Islah melanjutkan seorang negarawan selalu meminta rakyatnya menjadi yang terbaik dan tidak memaksa rakyat untuk memujinya sebagai yang terbaik.

Islah pun berpendapat, manusia pada dasarnya tidak pantas menguasai semua yang diinginkannya. Seorang penguasa pun hanya memiliki kekuasaan selama tidak mengambil segalanya dari orang lain.

"Namun ketika penguasa telah merampas segalanya, maka orang lain seharusnya tidak wajib mengakui kekuasaannya," tegas Islah.

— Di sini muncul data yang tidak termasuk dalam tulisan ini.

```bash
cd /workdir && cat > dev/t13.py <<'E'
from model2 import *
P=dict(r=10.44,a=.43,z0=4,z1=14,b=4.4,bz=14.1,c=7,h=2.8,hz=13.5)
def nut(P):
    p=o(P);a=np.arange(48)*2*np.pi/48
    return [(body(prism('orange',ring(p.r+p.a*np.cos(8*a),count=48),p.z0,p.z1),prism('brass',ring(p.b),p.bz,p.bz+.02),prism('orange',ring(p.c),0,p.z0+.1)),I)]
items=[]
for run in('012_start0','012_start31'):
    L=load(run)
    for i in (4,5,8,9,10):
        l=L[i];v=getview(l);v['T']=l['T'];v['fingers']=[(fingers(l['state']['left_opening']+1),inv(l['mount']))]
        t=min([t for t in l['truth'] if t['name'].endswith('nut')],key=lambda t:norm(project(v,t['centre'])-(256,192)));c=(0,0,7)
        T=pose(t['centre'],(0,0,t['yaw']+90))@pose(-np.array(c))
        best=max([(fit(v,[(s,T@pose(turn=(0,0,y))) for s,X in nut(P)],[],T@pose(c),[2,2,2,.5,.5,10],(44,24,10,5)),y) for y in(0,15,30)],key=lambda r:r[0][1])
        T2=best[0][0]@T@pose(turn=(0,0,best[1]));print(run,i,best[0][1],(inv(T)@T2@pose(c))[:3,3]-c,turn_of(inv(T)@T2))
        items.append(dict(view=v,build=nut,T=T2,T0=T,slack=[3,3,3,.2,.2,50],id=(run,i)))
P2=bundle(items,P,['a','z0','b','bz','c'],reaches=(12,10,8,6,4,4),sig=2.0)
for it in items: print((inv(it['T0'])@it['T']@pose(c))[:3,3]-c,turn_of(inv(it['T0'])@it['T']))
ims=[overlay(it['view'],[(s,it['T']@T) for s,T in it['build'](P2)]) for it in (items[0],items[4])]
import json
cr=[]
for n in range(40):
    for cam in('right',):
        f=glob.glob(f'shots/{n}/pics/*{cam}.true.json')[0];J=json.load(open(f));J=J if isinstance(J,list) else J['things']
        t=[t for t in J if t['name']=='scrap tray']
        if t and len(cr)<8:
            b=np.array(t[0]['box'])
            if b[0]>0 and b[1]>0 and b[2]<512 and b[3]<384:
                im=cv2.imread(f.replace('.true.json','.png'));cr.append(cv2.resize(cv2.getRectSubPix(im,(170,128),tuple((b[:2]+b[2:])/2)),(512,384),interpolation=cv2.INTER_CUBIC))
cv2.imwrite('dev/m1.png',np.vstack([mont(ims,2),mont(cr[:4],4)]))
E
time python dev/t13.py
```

Islah menegaskan terlalu banyak penguasa jahat dan culas yang membajak jubah-jubah kesalehan, sehingga pada akhirnya tersungkur dalam kebencian massal.

"Ketika seorang penguasa menipu rakyat dengan kata-kata penuh suka cita untuk menutupi kejahatannya, maka dia akan mati terinjak-injak oleh tarian rakyatnya," tegasnya.

Dirty Vote menunjukkan terlalu banyak penguasa jahat dan culas yang membajak jubah-jubah kesalehan, sehingga pada akhirnya tersungkur dalam kebencian massal.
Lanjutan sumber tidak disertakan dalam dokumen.